How aging harms the body’s response to raging infections

Staphylococcus aureus Bacteria (artificially colored) were injected into mice to cause a serious condition called sepsis.Credit: Science Source/SPL

Genes that protect the body from infection during youth can be harmful in old age, a study shows1 In mice. The findings suggest that aging reduces immunity in unexpected ways, and not just by weakening the immune response.

The presence of a specific heart gene helped mice survive malignant infections, but only if the mice were young, the study authors reported. As for elderly mice, this gene led to an increased risk of death.

“In one case, this drug is protective,” says Andrew Wang, an immunologist at Yale University in New Haven, Connecticut, who was not involved in the research. “In another case, it actually leads to death.” The study shows that “the mechanisms that protect organs can vary greatly.”

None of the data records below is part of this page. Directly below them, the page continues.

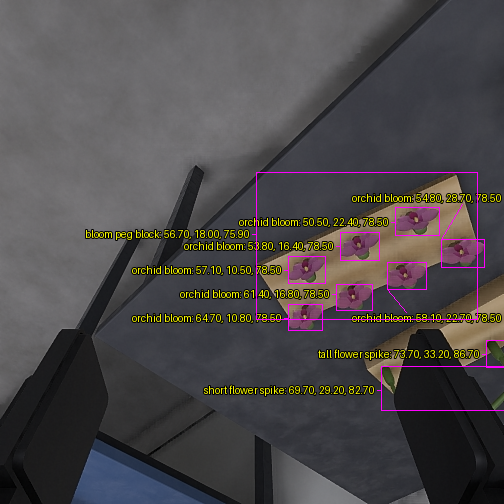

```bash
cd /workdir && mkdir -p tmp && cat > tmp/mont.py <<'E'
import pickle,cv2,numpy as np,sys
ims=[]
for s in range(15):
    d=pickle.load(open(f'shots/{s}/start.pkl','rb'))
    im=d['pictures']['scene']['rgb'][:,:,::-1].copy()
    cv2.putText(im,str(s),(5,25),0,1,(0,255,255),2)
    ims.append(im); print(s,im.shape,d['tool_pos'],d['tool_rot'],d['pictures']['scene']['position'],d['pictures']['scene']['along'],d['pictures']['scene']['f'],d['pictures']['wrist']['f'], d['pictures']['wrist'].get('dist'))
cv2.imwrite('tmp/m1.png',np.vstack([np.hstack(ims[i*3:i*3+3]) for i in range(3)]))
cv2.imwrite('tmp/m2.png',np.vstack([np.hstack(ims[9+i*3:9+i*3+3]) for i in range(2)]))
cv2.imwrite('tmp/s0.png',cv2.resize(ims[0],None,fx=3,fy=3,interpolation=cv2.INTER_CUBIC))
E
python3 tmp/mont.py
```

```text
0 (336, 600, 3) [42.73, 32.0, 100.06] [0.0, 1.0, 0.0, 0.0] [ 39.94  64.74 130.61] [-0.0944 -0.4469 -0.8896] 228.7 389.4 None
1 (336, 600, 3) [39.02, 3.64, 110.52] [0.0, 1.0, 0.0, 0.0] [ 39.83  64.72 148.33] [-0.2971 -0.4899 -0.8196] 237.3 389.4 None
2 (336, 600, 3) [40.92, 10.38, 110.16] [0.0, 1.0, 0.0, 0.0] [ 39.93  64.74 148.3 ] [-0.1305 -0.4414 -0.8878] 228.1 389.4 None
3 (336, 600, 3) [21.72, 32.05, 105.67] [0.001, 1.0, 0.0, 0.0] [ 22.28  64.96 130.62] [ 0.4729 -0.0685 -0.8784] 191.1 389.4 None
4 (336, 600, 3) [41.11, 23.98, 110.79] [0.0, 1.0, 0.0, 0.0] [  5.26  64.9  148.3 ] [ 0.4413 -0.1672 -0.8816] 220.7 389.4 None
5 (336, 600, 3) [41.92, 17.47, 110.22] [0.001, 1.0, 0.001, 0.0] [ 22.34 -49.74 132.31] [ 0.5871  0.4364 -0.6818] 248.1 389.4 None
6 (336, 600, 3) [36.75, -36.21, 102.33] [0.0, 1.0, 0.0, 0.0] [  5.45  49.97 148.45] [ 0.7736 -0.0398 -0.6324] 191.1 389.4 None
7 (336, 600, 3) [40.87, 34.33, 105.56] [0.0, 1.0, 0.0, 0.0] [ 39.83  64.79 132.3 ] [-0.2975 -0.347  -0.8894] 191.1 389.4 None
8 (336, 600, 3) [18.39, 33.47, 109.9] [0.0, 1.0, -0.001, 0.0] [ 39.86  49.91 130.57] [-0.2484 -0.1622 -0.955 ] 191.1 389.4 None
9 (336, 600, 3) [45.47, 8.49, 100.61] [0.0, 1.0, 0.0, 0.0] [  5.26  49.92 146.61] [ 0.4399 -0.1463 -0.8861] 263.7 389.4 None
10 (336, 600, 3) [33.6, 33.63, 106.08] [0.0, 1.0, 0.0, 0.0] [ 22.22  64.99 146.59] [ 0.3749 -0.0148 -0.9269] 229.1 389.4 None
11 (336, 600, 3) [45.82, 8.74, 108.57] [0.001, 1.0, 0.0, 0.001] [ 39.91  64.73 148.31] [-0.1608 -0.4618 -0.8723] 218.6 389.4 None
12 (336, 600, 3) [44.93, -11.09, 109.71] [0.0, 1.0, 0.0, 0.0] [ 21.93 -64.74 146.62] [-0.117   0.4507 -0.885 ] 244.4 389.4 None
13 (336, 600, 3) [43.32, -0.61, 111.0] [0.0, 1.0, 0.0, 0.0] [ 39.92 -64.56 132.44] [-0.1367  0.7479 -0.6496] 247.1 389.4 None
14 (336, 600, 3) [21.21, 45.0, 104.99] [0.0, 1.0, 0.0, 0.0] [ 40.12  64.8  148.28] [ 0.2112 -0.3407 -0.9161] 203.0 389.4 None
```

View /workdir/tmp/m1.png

These findings were published on how age affects the body’s ability to withstand invasion from pathogens nature The discovery, which will be made on January 14, could be a step toward developing treatments for diseases characterized by widespread immune dysfunction that wreaks havoc on the body, researchers say.

Withstand attack and defense

Surviving an infection requires your immune system to fight off harmful invaders. But it also requires the body to avoid damage from pathogens and overactive immune cells.

Young people often endure infections and immune defenses that their bodies launch to kill infectious organisms. “But as you get older, your ability to do this diminishes,” says Manu Shankar Hari, an immunologist at the University of Edinburgh in the United Kingdom.

To understand why this tolerance declines over the animal’s life, Janelle Ayres — co-author of the mouse study and an immunologist at the Salk Institute for Biological Studies in San Diego, California — and her colleagues studied a life-threatening condition called sepsis, which occurs when the immune system overreacts to an infection. The resulting immune storm causes organ damage and sometimes death. There are no targeted treatments beyond general antibiotics.

The researchers injected mice with large doses of bacteria, which led to sepsis in many of the animals. One group included young mice (equivalent to 20-30 years of age in humans); The mice in the other group were older (equivalent to 56-69 years in humans).